5th May 2023|In Divorce & Separation

Non-Molestation (injunctive) Orders

At Blanchards Law, we are accustomed to dealing with all aspects of relationship and family breakdowns.

Sometimes, this relationship breakdown escalates from the quite normal tensions between the couple to an untenable situation. The conflict between a separating couple can also affect any children of the family or even other immediate family.

If the acrimony and conflict heighten to acts that amount to harassment, the family court has powers to grant a Non-Molestation Order, which is commonly known as an injunction to protect the victim. 

A Non-Molestation Order prevents a person from molesting/harassing another person. The power to make an Order is set out under Section 42 of the Family Law Act 1996. It is also possible for a child to be protected. Applications which include a child/children may affect any contact the receiving person has with the child, so careful consideration should be made prior to adding any children to an application.

When considering whether to make an order, the court will look at all the circumstances, including the health, safety and wellbeing of the applying person and any ‘relevant’ child/children. The relevant child is normally a child of the couple, and living with one or both of them, and therefore exposed and affected by any abuse or threats of it.

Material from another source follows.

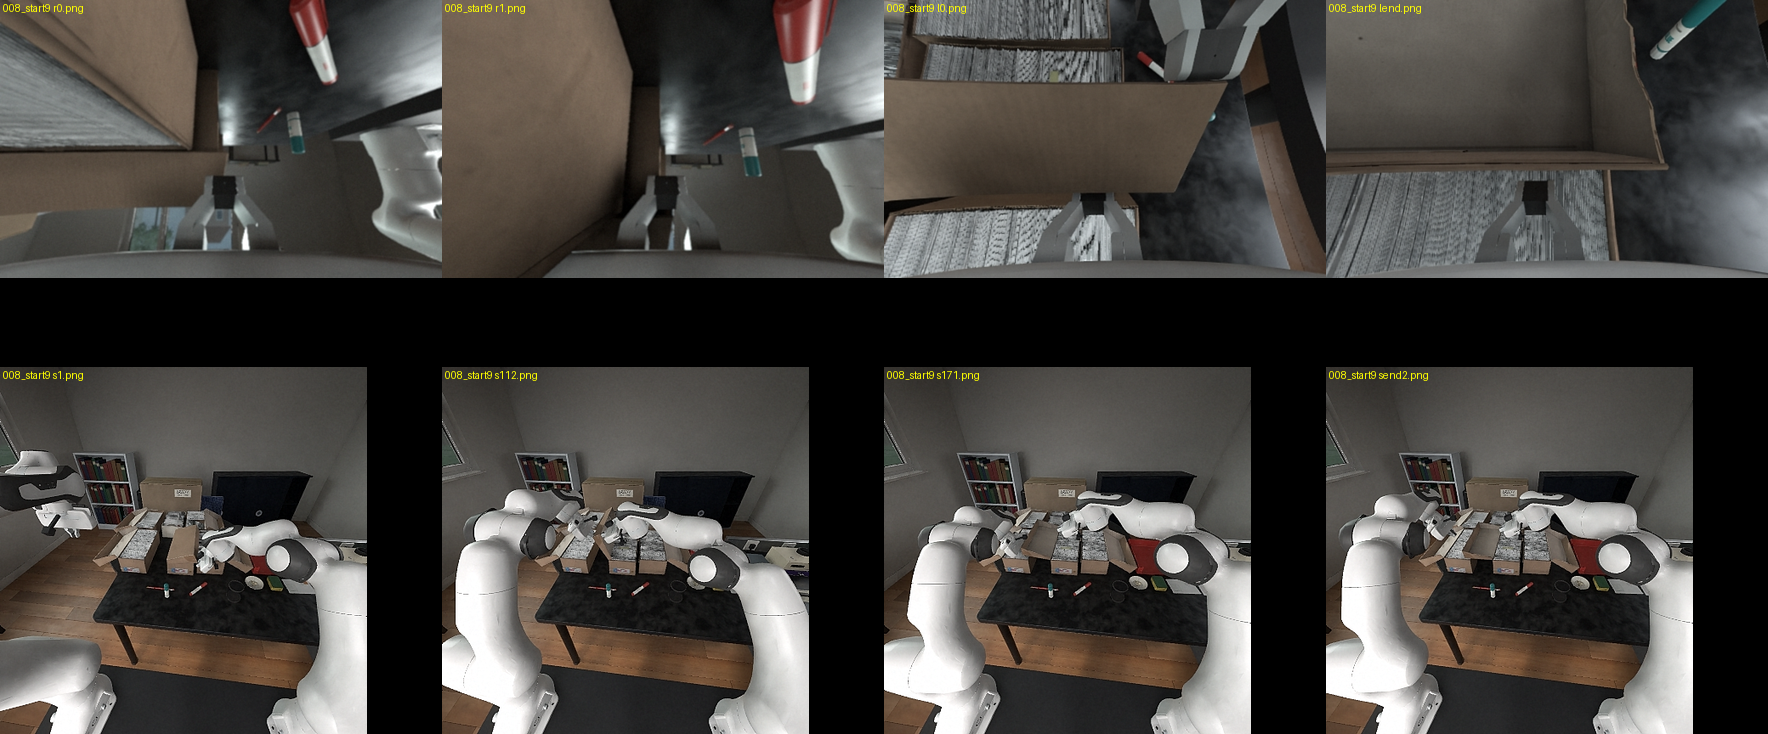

A Non-Molestation Order is an order obtained through the Family Court. The order, if granted, prevents the receiving person to the order from “harassing” the person who has applied. The order usually specifies that the receiving person cannot use or threaten violence but may also stop other, more general behaviours, which amount to harassment or causing distress. It will also prevent the person from encouraging any other person (i.e. their friends or family) to cause harassment to the victim.  They can include ‘zonal’ clauses, stopping a person from attending an area surrounding the victim’s place of work or where they live, unless invited, in writing or ordered by the Court. 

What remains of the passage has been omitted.